Harry doesn’t do passive aggressive, so when he called and said I am sad and tired and lonely, Louis packed his bags and landed in JFK to fix the one thing he could, and thought together they’d work on the rest.

~

Harry fits himself into the contours of Louis’ body that night, he’s naked and warm and Louis loves holding him, loves him. Harry snakes his hands under Louis’ shoulders and breathes into his t-shirt, and says he’s sad and tired and he’s sorry, Louis, I’m so sorry.

Louis drags a hand over Harry’s hair, rests the other one at his hot nape and he says, forget the last one, never say that to me again. We’ll work the rest out, love, I swear.

~

Harry’s still in his bed when Louis wakes up. They are not touching, but he can hear him breathing, deep and even and Louis doesn’t dare move for fear of jostling the mattress, scaring him awake. He waits, and he looks at the cracks on the ceiling, thinks absently that if Harry stood on his shoulders, perhaps he’d reach the ceiling then, feel the cracks with the tips of his fingers.
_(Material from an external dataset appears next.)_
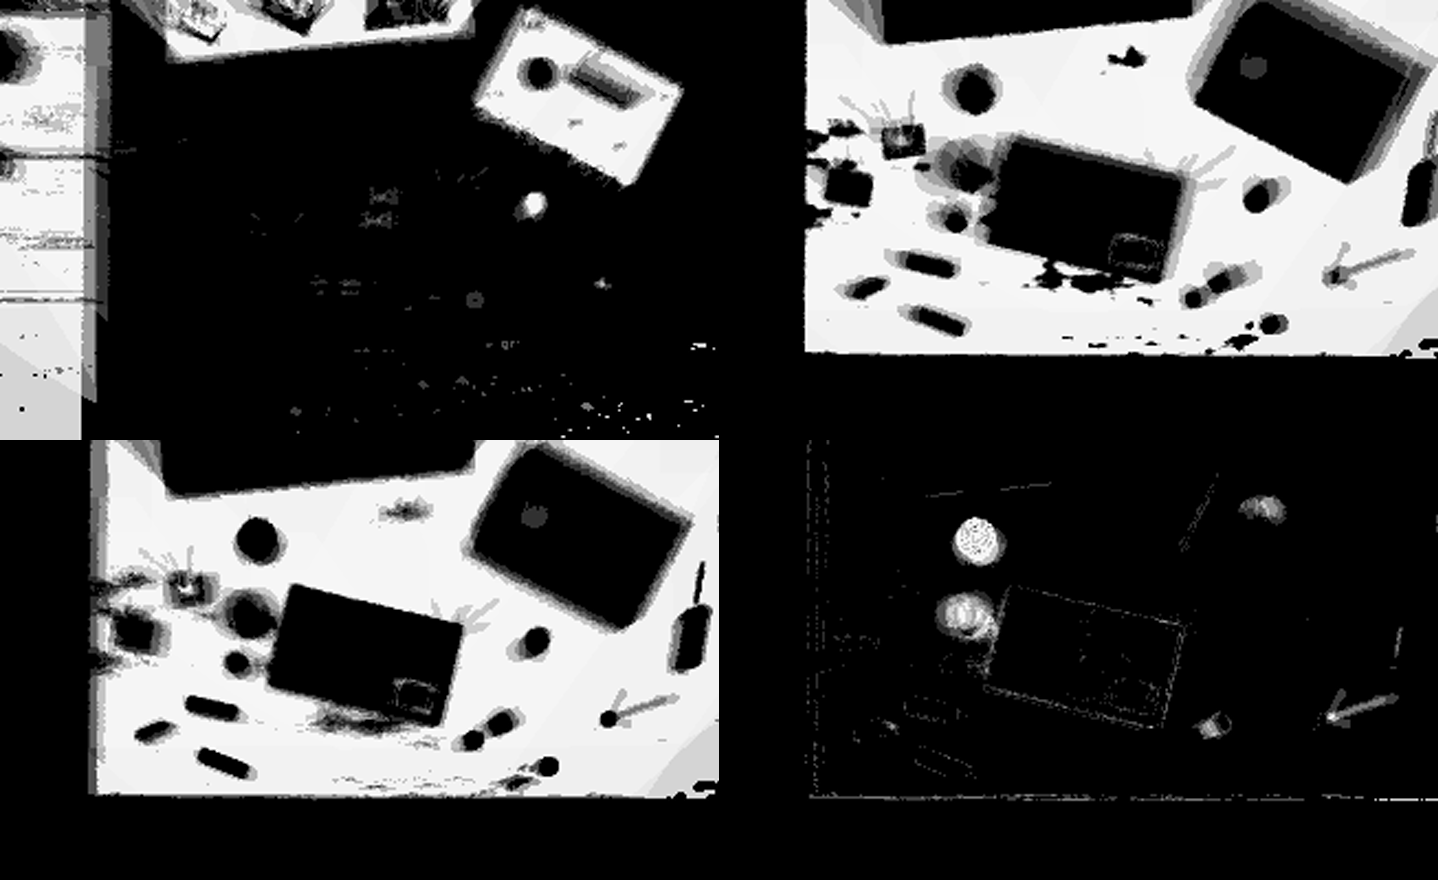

He feels Harry’s fingers climb up the warm skin of his shoulder, creep under his shirt, and his voice is so quiet when he says, Lou.

Louis turns his head on the pillow, facing Harry now under the mess of his hair, two full lips and that lovely nose and half a green eye staring at him. Hey Haz, he says, voice low, their pet names a secret in the small space between their mouths, whispered into the mattress.

Harry’s fingers are still on Louis’ shoulder, under his sleeve, moving in slow circles. Harry’s blinking slow, dreamy, and Louis fights the impulse to babble, now that Harry’s eyes are finally on him, however unfocused. He wants to tell him I miss you and I miss waking up next to you and I want you to stand on my shoulders and see how tall you really are.

Harry speaks first. I was thinking, he says, when you talked about people living here, you meant like. Important people. Singers and actresses and stuff.

Louis is startled; Harry remembers, Harry wasn’t looking at him and didn’t ask but he kept it, that tiny comment, and it’s stupid, figuring out your worth out of something that small but it’s the right way to go. The big stuff, the fireworks, Louis figures it’s all just for show.

He nods. Yeah, he says. Seems like that sort of place. All wood and marble. I could see Audrey Hepburn living here, walking around in her sunglasses.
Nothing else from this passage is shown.